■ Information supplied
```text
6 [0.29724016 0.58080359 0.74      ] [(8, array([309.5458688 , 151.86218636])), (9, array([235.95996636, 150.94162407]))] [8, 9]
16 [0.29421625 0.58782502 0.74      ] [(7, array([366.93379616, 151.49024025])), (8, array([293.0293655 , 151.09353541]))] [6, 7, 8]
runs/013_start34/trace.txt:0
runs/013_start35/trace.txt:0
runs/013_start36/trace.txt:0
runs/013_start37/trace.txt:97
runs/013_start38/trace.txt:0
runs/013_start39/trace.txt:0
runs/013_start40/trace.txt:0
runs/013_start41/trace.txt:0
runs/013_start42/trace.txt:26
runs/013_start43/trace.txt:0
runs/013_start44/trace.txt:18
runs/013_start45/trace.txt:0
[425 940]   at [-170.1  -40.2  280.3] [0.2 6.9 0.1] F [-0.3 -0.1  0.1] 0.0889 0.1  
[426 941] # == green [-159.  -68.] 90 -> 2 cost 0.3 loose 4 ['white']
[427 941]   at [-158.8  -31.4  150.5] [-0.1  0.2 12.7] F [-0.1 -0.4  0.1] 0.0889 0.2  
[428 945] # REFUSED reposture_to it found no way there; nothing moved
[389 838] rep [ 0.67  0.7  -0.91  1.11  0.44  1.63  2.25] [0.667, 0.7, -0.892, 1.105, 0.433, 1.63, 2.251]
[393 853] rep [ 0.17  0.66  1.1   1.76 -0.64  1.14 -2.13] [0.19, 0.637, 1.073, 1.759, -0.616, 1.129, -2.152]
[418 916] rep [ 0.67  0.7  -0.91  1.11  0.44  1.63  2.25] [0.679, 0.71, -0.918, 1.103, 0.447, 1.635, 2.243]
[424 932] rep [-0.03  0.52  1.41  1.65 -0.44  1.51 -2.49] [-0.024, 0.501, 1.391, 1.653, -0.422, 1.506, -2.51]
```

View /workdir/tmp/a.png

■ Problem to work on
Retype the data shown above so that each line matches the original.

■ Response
```text
6 [0.29724016 0.58080359 0.74      ] [(8, array([309.5458688 , 151.86218636])), (9, array([235.95996636, 150.94162407]))] [8, 9]
16 [0.29421625 0.58782502 0.74      ] [(7, array([366.93379616, 151.49024025])), (8, array([293.0293655 , 151.09353541]))] [6, 7, 8]
runs/013_start34/trace.txt:0
runs/013_start35/trace.txt:0
runs/013_start36/trace.txt:0
runs/013_start37/trace.txt:97
runs/013_start38/trace.txt:0
runs/013_start39/trace.txt:0
runs/013_start40/trace.txt:0
runs/013_start41/trace.txt:0
runs/013_start42/trace.txt:26
runs/013_start43/trace.txt:0
runs/013_start44/trace.txt:18
runs/013_start45/trace.txt:0
[425 940]   at [-170.1  -40.2  280.3] [0.2 6.9 0.1] F [-0.3 -0.1  0.1] 0.0889 0.1  
[426 941] # == green [-159.  -68.] 90 -> 2 cost 0.3 loose 4 ['white']
[427 941]   at [-158.8  -31.4  150.5] [-0.1  0.2 12.7] F [-0.1 -0.4  0.1] 0.0889 0.2  
[428 945] # REFUSED reposture_to it found no way there; nothing moved
[389 838] rep [ 0.67  0.7  -0.91  1.11  0.44  1.63  2.25] [0.667, 0.7, -0.892, 1.105, 0.433, 1.63, 2.251]
[393 853] rep [ 0.17  0.66  1.1   1.76 -0.64  1.14 -2.13] [0.19, 0.637, 1.073, 1.759, -0.616, 1.129, -2.152]
[418 916] rep [ 0.67  0.7  -0.91  1.11  0.44  1.63  2.25] [0.679, 0.71, -0.918, 1.103, 0.447, 1.635, 2.243]
[424 932] rep [-0.03  0.52  1.41  1.65 -0.44  1.51 -2.49] [-0.024, 0.501, 1.391, 1.653, -0.422, 1.506, -2.51]
```

View /workdir/tmp/a.png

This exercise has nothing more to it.